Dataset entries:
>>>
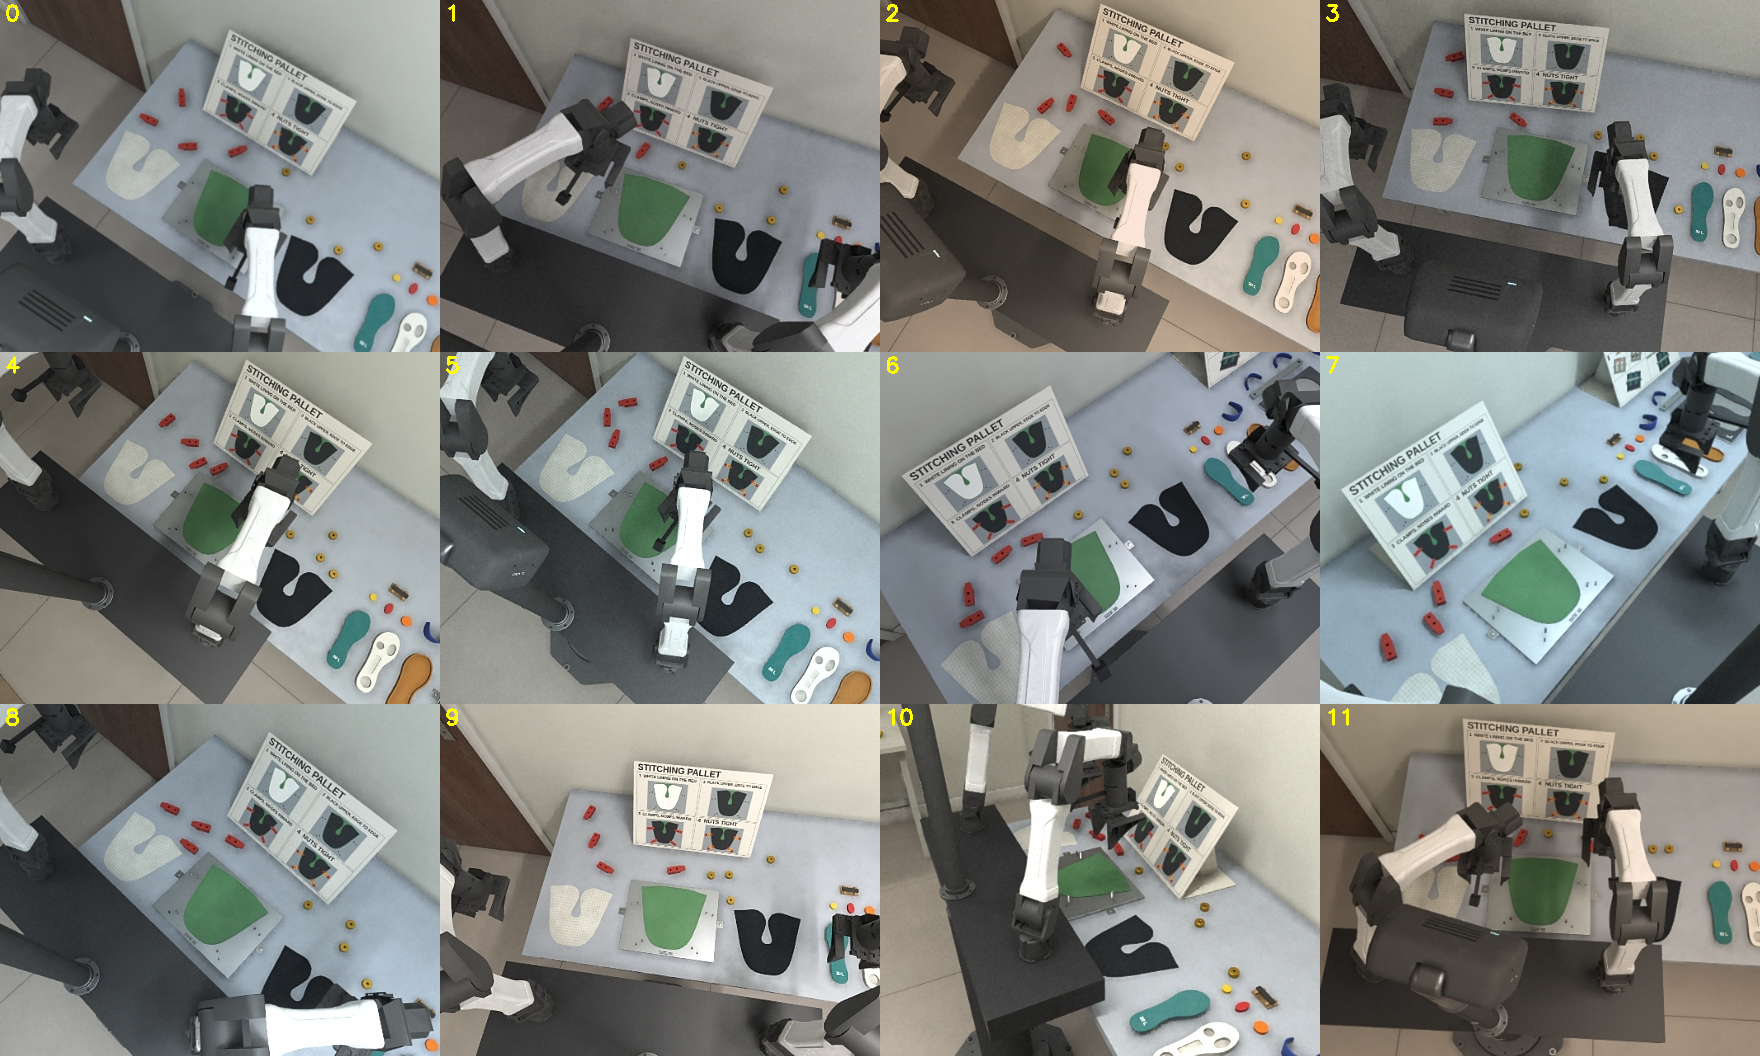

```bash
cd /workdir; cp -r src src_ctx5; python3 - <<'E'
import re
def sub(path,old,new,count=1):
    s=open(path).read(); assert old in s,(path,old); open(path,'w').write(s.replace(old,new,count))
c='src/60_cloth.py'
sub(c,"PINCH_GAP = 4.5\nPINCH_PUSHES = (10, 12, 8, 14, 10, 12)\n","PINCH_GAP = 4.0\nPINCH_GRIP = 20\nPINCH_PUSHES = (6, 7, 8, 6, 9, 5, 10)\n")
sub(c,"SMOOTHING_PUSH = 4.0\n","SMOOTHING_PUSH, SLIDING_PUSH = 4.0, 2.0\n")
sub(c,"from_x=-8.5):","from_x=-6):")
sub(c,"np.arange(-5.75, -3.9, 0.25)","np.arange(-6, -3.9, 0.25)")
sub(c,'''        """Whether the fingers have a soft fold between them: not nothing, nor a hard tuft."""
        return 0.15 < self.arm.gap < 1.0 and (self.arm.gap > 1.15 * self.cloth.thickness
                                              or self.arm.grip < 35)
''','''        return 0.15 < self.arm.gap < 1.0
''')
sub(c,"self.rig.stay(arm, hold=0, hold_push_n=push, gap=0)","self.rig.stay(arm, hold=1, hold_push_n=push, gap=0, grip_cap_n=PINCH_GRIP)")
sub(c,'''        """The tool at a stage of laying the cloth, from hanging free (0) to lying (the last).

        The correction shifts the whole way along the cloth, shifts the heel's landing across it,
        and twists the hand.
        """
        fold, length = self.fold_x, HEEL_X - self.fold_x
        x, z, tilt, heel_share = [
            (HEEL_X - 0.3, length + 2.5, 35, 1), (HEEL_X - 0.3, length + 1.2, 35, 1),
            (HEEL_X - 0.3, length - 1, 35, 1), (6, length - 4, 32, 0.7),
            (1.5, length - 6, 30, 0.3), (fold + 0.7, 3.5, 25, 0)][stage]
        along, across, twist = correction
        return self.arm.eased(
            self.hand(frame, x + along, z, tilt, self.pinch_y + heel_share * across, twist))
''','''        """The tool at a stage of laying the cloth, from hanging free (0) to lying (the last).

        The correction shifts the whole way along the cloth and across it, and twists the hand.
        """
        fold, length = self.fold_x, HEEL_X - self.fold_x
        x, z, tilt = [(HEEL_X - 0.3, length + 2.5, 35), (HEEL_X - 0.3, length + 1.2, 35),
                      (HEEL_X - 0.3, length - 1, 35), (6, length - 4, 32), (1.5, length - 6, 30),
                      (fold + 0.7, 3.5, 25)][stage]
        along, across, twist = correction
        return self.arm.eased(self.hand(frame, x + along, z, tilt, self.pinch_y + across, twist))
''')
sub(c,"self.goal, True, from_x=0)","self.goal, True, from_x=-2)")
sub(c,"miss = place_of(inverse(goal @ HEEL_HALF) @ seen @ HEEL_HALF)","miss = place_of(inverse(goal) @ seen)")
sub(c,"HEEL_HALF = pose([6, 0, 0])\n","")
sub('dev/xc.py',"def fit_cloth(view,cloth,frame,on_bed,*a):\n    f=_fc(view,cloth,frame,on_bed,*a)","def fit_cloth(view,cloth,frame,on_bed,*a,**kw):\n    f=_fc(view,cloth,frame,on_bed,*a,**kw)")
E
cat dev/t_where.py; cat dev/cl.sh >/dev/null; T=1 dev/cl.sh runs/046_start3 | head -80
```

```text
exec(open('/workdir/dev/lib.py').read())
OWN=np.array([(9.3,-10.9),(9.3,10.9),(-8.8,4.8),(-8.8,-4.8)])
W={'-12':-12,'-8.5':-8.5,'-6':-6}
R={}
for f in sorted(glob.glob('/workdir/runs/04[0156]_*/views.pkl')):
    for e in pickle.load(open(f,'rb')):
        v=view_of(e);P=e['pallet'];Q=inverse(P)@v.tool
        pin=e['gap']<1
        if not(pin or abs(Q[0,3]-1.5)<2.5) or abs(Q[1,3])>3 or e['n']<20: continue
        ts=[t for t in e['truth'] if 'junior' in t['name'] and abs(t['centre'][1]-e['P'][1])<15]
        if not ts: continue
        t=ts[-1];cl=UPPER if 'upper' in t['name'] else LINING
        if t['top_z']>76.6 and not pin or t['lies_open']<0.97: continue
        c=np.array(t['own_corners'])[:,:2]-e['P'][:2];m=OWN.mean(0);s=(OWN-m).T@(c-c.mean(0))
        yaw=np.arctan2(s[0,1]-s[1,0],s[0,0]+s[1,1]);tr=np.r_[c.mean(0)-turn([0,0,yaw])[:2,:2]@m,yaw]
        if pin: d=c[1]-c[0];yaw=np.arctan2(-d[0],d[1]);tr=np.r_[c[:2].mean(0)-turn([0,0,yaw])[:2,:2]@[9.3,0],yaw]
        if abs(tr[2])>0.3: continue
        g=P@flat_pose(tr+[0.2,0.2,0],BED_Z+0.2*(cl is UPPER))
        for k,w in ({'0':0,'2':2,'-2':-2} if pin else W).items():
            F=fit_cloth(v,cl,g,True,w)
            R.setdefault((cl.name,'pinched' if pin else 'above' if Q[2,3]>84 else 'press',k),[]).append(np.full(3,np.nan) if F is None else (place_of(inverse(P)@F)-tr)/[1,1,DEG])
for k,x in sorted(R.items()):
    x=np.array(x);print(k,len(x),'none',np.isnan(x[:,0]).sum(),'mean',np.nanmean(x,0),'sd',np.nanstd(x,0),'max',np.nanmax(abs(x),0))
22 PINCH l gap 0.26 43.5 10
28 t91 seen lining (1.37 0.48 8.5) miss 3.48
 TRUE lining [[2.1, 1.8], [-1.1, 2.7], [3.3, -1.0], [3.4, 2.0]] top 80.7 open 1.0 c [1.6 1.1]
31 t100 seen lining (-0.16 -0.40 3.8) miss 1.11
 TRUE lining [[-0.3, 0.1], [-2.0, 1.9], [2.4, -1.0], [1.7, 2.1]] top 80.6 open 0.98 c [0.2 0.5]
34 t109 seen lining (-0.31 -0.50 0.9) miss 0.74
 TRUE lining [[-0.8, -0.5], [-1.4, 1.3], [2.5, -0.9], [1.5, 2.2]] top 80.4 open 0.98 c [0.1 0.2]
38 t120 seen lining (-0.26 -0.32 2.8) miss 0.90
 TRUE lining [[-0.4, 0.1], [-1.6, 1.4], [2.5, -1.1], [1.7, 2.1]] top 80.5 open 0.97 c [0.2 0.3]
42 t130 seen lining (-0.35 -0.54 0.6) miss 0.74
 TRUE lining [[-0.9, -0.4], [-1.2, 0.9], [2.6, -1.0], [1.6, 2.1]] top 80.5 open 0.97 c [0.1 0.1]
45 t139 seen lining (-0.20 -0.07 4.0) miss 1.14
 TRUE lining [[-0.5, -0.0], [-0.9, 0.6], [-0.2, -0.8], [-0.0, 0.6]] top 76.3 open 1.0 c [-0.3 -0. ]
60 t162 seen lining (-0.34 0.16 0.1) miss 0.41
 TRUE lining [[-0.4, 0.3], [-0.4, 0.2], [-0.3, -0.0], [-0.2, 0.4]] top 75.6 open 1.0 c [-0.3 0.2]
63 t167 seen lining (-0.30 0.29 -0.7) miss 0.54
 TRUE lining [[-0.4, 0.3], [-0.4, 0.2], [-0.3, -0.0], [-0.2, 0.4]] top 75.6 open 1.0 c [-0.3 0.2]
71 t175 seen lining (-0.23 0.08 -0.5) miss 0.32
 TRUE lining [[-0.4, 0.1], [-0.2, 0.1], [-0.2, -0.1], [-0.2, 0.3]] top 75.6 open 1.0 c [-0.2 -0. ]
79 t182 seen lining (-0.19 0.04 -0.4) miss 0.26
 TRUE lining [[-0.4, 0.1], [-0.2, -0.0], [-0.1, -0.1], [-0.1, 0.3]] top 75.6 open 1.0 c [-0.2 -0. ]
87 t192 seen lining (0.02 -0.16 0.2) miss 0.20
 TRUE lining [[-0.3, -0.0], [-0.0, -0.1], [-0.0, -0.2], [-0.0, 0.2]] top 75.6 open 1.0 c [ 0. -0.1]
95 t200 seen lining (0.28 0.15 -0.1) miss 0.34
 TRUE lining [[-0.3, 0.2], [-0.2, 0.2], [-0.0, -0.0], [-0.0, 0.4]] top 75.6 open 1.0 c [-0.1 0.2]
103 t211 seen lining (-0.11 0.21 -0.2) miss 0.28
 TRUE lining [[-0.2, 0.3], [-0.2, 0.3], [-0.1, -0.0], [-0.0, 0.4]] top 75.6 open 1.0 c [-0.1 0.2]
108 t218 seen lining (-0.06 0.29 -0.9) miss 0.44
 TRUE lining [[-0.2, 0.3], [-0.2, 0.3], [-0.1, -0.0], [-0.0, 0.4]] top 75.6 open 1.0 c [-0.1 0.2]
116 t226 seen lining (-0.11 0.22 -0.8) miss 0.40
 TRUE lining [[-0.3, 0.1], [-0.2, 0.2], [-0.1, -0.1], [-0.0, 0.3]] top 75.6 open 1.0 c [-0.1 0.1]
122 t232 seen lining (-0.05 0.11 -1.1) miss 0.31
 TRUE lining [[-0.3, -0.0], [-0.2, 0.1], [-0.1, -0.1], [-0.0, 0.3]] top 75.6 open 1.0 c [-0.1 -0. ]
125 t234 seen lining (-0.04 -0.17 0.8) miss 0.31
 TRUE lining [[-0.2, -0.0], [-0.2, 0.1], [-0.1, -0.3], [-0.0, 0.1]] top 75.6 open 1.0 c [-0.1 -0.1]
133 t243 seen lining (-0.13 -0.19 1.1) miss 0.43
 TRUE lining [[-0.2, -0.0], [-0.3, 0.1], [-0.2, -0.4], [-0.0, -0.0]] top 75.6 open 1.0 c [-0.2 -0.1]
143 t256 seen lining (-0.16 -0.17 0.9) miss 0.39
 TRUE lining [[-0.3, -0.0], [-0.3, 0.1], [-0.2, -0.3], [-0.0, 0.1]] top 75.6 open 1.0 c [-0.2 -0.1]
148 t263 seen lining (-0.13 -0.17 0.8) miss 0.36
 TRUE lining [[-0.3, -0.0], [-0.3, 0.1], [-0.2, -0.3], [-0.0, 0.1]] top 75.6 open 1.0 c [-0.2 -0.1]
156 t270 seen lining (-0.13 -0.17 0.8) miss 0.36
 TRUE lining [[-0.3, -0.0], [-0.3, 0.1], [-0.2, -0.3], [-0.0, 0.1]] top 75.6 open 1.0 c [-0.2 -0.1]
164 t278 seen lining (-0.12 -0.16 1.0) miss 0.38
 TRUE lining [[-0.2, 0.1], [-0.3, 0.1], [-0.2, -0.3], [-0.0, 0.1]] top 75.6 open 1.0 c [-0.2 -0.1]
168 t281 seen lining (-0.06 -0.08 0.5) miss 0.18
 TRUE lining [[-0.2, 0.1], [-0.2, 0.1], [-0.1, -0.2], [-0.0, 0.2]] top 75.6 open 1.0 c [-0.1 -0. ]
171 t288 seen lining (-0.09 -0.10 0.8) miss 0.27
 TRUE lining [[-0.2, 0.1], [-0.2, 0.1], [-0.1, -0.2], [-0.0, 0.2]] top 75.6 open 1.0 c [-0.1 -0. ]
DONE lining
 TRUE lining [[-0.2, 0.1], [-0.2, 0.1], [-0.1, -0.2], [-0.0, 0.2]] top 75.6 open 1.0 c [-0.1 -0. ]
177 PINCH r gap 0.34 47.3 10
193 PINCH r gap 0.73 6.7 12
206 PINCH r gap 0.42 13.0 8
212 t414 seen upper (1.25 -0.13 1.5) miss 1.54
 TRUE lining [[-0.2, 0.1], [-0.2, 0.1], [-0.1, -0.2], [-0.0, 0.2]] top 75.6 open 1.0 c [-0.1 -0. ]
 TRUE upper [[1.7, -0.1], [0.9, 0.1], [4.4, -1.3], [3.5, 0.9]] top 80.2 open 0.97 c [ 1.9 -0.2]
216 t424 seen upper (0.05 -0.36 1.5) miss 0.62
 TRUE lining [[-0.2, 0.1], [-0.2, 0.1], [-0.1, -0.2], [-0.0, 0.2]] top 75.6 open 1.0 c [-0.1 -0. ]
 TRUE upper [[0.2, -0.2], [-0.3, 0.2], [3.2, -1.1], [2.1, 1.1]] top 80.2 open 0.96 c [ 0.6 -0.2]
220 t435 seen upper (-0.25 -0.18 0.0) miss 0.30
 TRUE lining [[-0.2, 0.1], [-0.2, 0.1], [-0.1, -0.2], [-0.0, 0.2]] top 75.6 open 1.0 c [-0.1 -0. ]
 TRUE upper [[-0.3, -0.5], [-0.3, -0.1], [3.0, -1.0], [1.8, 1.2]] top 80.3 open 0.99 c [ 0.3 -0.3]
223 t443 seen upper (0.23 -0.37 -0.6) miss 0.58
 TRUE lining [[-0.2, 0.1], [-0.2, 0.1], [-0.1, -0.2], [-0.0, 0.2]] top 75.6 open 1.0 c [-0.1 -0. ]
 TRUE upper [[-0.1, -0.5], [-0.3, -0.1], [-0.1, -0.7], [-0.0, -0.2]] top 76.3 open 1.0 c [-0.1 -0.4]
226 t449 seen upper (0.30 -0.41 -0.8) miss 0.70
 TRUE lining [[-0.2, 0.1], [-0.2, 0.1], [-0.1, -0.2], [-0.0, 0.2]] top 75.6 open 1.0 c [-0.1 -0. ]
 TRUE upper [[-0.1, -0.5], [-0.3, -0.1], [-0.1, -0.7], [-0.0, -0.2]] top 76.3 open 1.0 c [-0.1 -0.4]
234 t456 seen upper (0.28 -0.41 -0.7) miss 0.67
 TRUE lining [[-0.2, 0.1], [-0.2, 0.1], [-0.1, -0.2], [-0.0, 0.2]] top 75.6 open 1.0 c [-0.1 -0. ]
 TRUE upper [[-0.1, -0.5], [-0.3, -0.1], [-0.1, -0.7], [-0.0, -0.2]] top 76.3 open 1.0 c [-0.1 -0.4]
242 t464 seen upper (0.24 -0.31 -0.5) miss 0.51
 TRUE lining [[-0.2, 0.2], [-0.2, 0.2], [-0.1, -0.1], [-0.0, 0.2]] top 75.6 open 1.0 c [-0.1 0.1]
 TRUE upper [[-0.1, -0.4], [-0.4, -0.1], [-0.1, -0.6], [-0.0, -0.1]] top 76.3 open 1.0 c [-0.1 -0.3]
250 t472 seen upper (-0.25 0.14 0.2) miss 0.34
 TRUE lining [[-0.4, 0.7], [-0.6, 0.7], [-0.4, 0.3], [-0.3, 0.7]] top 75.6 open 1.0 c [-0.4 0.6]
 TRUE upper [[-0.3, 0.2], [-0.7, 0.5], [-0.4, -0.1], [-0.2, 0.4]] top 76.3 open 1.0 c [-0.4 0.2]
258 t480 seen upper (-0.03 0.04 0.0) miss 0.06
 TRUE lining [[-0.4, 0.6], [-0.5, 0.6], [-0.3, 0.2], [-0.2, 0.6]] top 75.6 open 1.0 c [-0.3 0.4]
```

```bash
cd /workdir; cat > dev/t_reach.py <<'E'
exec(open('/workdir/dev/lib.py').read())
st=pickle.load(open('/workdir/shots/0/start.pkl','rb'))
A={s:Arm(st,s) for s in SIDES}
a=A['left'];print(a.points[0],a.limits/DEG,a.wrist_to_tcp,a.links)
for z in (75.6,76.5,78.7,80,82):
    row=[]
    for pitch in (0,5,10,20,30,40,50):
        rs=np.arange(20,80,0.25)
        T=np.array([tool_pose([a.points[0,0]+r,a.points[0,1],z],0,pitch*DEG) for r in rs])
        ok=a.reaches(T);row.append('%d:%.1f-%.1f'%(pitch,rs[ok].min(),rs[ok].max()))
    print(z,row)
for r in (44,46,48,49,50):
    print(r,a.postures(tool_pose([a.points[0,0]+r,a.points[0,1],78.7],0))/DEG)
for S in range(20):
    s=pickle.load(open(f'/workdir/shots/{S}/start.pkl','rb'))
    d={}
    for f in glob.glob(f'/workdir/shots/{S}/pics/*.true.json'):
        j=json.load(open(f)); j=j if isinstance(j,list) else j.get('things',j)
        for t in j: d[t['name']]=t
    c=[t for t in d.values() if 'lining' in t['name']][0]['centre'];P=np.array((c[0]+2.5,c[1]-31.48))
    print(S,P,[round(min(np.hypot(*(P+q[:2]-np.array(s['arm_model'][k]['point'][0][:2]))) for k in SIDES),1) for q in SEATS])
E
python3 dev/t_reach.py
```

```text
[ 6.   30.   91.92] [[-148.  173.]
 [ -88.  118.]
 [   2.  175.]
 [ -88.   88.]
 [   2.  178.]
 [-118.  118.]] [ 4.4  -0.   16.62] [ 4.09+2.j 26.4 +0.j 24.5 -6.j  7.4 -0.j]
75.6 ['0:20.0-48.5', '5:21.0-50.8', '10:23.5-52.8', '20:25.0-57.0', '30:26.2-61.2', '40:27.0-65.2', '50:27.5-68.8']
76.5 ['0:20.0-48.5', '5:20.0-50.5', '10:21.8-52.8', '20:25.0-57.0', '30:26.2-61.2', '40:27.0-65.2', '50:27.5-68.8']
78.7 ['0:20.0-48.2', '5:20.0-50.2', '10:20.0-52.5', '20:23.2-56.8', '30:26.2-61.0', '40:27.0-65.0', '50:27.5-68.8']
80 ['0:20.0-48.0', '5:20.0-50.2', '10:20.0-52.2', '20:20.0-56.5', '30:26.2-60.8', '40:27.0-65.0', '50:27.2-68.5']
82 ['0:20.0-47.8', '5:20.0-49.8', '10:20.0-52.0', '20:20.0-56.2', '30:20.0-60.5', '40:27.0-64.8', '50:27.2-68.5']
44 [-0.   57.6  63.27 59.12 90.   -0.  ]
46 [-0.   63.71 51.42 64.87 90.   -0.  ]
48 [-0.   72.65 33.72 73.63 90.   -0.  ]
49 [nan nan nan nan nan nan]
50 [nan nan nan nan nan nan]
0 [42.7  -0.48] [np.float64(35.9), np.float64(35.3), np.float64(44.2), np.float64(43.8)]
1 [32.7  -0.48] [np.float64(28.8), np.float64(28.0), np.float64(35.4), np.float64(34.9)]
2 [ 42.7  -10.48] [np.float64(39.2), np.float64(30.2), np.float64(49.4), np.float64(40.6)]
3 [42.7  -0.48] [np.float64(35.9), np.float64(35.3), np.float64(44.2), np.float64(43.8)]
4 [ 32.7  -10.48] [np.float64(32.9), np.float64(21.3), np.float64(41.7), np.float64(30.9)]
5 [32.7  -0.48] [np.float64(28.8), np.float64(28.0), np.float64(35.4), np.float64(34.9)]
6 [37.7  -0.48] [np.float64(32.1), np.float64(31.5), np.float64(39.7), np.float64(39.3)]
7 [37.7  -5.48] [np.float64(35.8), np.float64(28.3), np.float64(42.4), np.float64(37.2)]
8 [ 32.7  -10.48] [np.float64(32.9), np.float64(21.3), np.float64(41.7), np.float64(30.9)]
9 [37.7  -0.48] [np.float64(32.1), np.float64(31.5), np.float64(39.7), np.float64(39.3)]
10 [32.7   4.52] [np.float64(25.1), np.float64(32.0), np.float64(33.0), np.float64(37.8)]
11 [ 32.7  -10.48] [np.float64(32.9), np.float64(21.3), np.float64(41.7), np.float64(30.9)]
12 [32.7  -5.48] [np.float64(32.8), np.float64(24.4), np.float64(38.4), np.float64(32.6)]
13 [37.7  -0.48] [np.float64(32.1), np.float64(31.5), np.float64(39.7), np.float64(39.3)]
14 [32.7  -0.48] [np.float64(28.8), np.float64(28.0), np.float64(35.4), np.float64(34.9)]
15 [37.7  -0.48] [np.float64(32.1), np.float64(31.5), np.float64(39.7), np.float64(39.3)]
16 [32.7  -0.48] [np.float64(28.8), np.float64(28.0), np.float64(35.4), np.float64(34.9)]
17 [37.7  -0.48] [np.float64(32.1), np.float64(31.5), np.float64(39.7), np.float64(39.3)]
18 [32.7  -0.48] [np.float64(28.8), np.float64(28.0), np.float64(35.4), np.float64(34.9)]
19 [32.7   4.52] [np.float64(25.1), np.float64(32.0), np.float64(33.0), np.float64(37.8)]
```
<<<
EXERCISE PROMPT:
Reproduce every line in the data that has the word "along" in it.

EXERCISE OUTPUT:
        The correction shifts the whole way along the cloth, shifts the heel's landing across it,
        along, across, twist = correction
            self.hand(frame, x + along, z, tilt, self.pinch_y + heel_share * across, twist))
        The correction shifts the whole way along the cloth and across it, and twists the hand.
        along, across, twist = correction
        return self.arm.eased(self.hand(frame, x + along, z, tilt, self.pinch_y + across, twist))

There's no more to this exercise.